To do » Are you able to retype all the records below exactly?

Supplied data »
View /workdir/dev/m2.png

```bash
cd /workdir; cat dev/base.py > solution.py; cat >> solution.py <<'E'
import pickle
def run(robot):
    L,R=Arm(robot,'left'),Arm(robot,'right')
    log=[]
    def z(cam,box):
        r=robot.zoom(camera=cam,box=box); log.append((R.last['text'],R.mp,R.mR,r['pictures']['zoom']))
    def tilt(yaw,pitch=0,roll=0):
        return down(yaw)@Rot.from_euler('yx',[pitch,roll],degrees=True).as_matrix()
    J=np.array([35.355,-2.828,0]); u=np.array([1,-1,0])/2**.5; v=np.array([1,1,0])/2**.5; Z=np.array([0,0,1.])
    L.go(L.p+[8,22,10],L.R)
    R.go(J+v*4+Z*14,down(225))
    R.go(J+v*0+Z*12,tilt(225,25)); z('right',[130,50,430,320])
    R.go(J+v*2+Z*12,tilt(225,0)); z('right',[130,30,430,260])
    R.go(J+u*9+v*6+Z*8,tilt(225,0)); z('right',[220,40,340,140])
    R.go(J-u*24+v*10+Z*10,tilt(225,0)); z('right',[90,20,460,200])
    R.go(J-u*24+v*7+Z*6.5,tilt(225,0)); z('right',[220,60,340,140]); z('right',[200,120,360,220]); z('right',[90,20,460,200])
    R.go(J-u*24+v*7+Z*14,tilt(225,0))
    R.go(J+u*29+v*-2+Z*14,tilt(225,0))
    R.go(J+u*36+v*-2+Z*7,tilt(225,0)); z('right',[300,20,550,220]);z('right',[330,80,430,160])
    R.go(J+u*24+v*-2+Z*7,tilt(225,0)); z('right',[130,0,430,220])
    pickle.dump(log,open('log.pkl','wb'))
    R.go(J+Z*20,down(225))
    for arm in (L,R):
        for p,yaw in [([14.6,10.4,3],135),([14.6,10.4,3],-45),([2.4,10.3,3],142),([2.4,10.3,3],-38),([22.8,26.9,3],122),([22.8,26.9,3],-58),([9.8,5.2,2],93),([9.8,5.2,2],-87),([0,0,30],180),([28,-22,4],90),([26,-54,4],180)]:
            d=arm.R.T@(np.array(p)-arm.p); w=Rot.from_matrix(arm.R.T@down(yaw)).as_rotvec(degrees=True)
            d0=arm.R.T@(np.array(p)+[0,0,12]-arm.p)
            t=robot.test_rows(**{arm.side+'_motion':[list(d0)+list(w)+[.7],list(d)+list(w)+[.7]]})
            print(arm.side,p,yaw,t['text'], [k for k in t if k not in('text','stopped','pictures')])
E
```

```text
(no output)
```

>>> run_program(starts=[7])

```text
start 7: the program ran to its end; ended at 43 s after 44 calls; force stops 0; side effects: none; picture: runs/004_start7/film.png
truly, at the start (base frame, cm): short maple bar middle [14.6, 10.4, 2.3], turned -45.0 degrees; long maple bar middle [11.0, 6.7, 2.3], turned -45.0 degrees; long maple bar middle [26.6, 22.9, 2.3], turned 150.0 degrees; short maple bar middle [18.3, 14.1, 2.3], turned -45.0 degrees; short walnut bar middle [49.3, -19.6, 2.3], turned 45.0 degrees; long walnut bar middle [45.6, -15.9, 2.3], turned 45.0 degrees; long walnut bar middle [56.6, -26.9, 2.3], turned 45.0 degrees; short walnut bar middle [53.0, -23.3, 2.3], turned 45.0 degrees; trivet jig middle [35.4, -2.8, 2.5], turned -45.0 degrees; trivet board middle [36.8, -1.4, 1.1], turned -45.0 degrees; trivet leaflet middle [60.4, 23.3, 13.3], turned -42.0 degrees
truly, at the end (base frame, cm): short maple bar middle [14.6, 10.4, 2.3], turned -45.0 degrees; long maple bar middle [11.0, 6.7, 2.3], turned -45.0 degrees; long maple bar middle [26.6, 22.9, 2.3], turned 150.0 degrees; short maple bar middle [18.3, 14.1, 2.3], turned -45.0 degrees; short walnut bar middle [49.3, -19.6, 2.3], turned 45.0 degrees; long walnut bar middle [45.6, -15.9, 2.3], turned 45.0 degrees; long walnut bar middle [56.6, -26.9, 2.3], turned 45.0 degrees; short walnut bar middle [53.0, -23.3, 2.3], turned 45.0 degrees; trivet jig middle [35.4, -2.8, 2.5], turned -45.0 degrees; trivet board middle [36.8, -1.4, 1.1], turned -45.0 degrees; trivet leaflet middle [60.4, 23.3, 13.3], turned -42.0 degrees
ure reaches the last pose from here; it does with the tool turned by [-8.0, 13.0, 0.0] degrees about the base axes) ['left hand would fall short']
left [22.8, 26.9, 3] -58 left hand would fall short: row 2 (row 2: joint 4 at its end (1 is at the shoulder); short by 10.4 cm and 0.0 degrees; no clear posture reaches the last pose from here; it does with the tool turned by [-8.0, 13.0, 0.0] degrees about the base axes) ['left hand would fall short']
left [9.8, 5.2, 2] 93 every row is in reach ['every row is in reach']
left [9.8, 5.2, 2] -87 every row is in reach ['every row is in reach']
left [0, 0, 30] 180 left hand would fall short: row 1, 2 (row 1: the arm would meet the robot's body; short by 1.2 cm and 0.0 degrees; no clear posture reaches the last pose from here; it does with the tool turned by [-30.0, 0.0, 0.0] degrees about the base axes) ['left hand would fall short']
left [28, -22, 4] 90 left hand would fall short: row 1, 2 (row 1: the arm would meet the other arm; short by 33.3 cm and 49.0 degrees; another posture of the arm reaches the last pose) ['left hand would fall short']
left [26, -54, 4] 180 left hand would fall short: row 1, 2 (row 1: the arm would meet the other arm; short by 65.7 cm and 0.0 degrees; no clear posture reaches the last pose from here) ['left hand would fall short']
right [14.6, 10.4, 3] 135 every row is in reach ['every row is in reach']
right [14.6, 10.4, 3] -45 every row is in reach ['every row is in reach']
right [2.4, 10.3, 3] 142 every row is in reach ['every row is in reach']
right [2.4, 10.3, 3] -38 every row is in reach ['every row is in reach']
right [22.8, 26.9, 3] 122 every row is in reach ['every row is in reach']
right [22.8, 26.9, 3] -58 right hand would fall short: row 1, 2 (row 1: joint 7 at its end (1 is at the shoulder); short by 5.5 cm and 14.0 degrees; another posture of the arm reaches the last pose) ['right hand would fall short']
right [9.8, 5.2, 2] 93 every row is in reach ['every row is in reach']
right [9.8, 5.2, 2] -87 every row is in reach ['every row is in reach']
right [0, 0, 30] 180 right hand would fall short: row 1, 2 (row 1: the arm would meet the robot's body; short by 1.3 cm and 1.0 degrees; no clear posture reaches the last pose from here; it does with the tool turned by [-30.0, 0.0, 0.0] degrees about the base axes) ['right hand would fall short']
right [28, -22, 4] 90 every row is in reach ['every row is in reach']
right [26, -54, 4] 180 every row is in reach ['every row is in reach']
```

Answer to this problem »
View /workdir/dev/m2.png

```bash
cd /workdir; cat dev/base.py > solution.py; cat >> solution.py <<'E'
import pickle
def run(robot):
    L,R=Arm(robot,'left'),Arm(robot,'right')
    log=[]
    def z(cam,box):
        r=robot.zoom(camera=cam,box=box); log.append((R.last['text'],R.mp,R.mR,r['pictures']['zoom']))
    def tilt(yaw,pitch=0,roll=0):
        return down(yaw)@Rot.from_euler('yx',[pitch,roll],degrees=True).as_matrix()
    J=np.array([35.355,-2.828,0]); u=np.array([1,-1,0])/2**.5; v=np.array([1,1,0])/2**.5; Z=np.array([0,0,1.])
    L.go(L.p+[8,22,10],L.R)
    R.go(J+v*4+Z*14,down(225))
    R.go(J+v*0+Z*12,tilt(225,25)); z('right',[130,50,430,320])
    R.go(J+v*2+Z*12,tilt(225,0)); z('right',[130,30,430,260])
    R.go(J+u*9+v*6+Z*8,tilt(225,0)); z('right',[220,40,340,140])
    R.go(J-u*24+v*10+Z*10,tilt(225,0)); z('right',[90,20,460,200])
    R.go(J-u*24+v*7+Z*6.5,tilt(225,0)); z('right',[220,60,340,140]); z('right',[200,120,360,220]); z('right',[90,20,460,200])
    R.go(J-u*24+v*7+Z*14,tilt(225,0))
    R.go(J+u*29+v*-2+Z*14,tilt(225,0))
    R.go(J+u*36+v*-2+Z*7,tilt(225,0)); z('right',[300,20,550,220]);z('right',[330,80,430,160])
    R.go(J+u*24+v*-2+Z*7,tilt(225,0)); z('right',[130,0,430,220])
    pickle.dump(log,open('log.pkl','wb'))
    R.go(J+Z*20,down(225))
    for arm in (L,R):
        for p,yaw in [([14.6,10.4,3],135),([14.6,10.4,3],-45),([2.4,10.3,3],142),([2.4,10.3,3],-38),([22.8,26.9,3],122),([22.8,26.9,3],-58),([9.8,5.2,2],93),([9.8,5.2,2],-87),([0,0,30],180),([28,-22,4],90),([26,-54,4],180)]:
            d=arm.R.T@(np.array(p)-arm.p); w=Rot.from_matrix(arm.R.T@down(yaw)).as_rotvec(degrees=True)
            d0=arm.R.T@(np.array(p)+[0,0,12]-arm.p)
            t=robot.test_rows(**{arm.side+'_motion':[list(d0)+list(w)+[.7],list(d)+list(w)+[.7]]})
            print(arm.side,p,yaw,t['text'], [k for k in t if k not in('text','stopped','pictures')])
E
```

```text
(no output)
```

>>> run_program(starts=[7])

```text
start 7: the program ran to its end; ended at 43 s after 44 calls; force stops 0; side effects: none; picture: runs/004_start7/film.png
truly, at the start (base frame, cm): short maple bar middle [14.6, 10.4, 2.3], turned -45.0 degrees; long maple bar middle [11.0, 6.7, 2.3], turned -45.0 degrees; long maple bar middle [26.6, 22.9, 2.3], turned 150.0 degrees; short maple bar middle [18.3, 14.1, 2.3], turned -45.0 degrees; short walnut bar middle [49.3, -19.6, 2.3], turned 45.0 degrees; long walnut bar middle [45.6, -15.9, 2.3], turned 45.0 degrees; long walnut bar middle [56.6, -26.9, 2.3], turned 45.0 degrees; short walnut bar middle [53.0, -23.3, 2.3], turned 45.0 degrees; trivet jig middle [35.4, -2.8, 2.5], turned -45.0 degrees; trivet board middle [36.8, -1.4, 1.1], turned -45.0 degrees; trivet leaflet middle [60.4, 23.3, 13.3], turned -42.0 degrees
truly, at the end (base frame, cm): short maple bar middle [14.6, 10.4, 2.3], turned -45.0 degrees; long maple bar middle [11.0, 6.7, 2.3], turned -45.0 degrees; long maple bar middle [26.6, 22.9, 2.3], turned 150.0 degrees; short maple bar middle [18.3, 14.1, 2.3], turned -45.0 degrees; short walnut bar middle [49.3, -19.6, 2.3], turned 45.0 degrees; long walnut bar middle [45.6, -15.9, 2.3], turned 45.0 degrees; long walnut bar middle [56.6, -26.9, 2.3], turned 45.0 degrees; short walnut bar middle [53.0, -23.3, 2.3], turned 45.0 degrees; trivet jig middle [35.4, -2.8, 2.5], turned -45.0 degrees; trivet board middle [36.8, -1.4, 1.1], turned -45.0 degrees; trivet leaflet middle [60.4, 23.3, 13.3], turned -42.0 degrees
ure reaches the last pose from here; it does with the tool turned by [-8.0, 13.0, 0.0] degrees about the base axes) ['left hand would fall short']
left [22.8, 26.9, 3] -58 left hand would fall short: row 2 (row 2: joint 4 at its end (1 is at the shoulder); short by 10.4 cm and 0.0 degrees; no clear posture reaches the last pose from here; it does with the tool turned by [-8.0, 13.0, 0.0] degrees about the base axes) ['left hand would fall short']
left [9.8, 5.2, 2] 93 every row is in reach ['every row is in reach']
left [9.8, 5.2, 2] -87 every row is in reach ['every row is in reach']
left [0, 0, 30] 180 left hand would fall short: row 1, 2 (row 1: the arm would meet the robot's body; short by 1.2 cm and 0.0 degrees; no clear posture reaches the last pose from here; it does with the tool turned by [-30.0, 0.0, 0.0] degrees about the base axes) ['left hand would fall short']
left [28, -22, 4] 90 left hand would fall short: row 1, 2 (row 1: the arm would meet the other arm; short by 33.3 cm and 49.0 degrees; another posture of the arm reaches the last pose) ['left hand would fall short']
left [26, -54, 4] 180 left hand would fall short: row 1, 2 (row 1: the arm would meet the other arm; short by 65.7 cm and 0.0 degrees; no clear posture reaches the last pose from here) ['left hand would fall short']
right [14.6, 10.4, 3] 135 every row is in reach ['every row is in reach']
right [14.6, 10.4, 3] -45 every row is in reach ['every row is in reach']
right [2.4, 10.3, 3] 142 every row is in reach ['every row is in reach']
right [2.4, 10.3, 3] -38 every row is in reach ['every row is in reach']
right [22.8, 26.9, 3] 122 every row is in reach ['every row is in reach']
right [22.8, 26.9, 3] -58 right hand would fall short: row 1, 2 (row 1: joint 7 at its end (1 is at the shoulder); short by 5.5 cm and 14.0 degrees; another posture of the arm reaches the last pose) ['right hand would fall short']
right [9.8, 5.2, 2] 93 every row is in reach ['every row is in reach']
right [9.8, 5.2, 2] -87 every row is in reach ['every row is in reach']
right [0, 0, 30] 180 right hand would fall short: row 1, 2 (row 1: the arm would meet the robot's body; short by 1.3 cm and 1.0 degrees; no clear posture reaches the last pose from here; it does with the tool turned by [-30.0, 0.0, 0.0] degrees about the base axes) ['right hand would fall short']
right [28, -22, 4] 90 every row is in reach ['every row is in reach']
right [26, -54, 4] 180 every row is in reach ['every row is in reach']
```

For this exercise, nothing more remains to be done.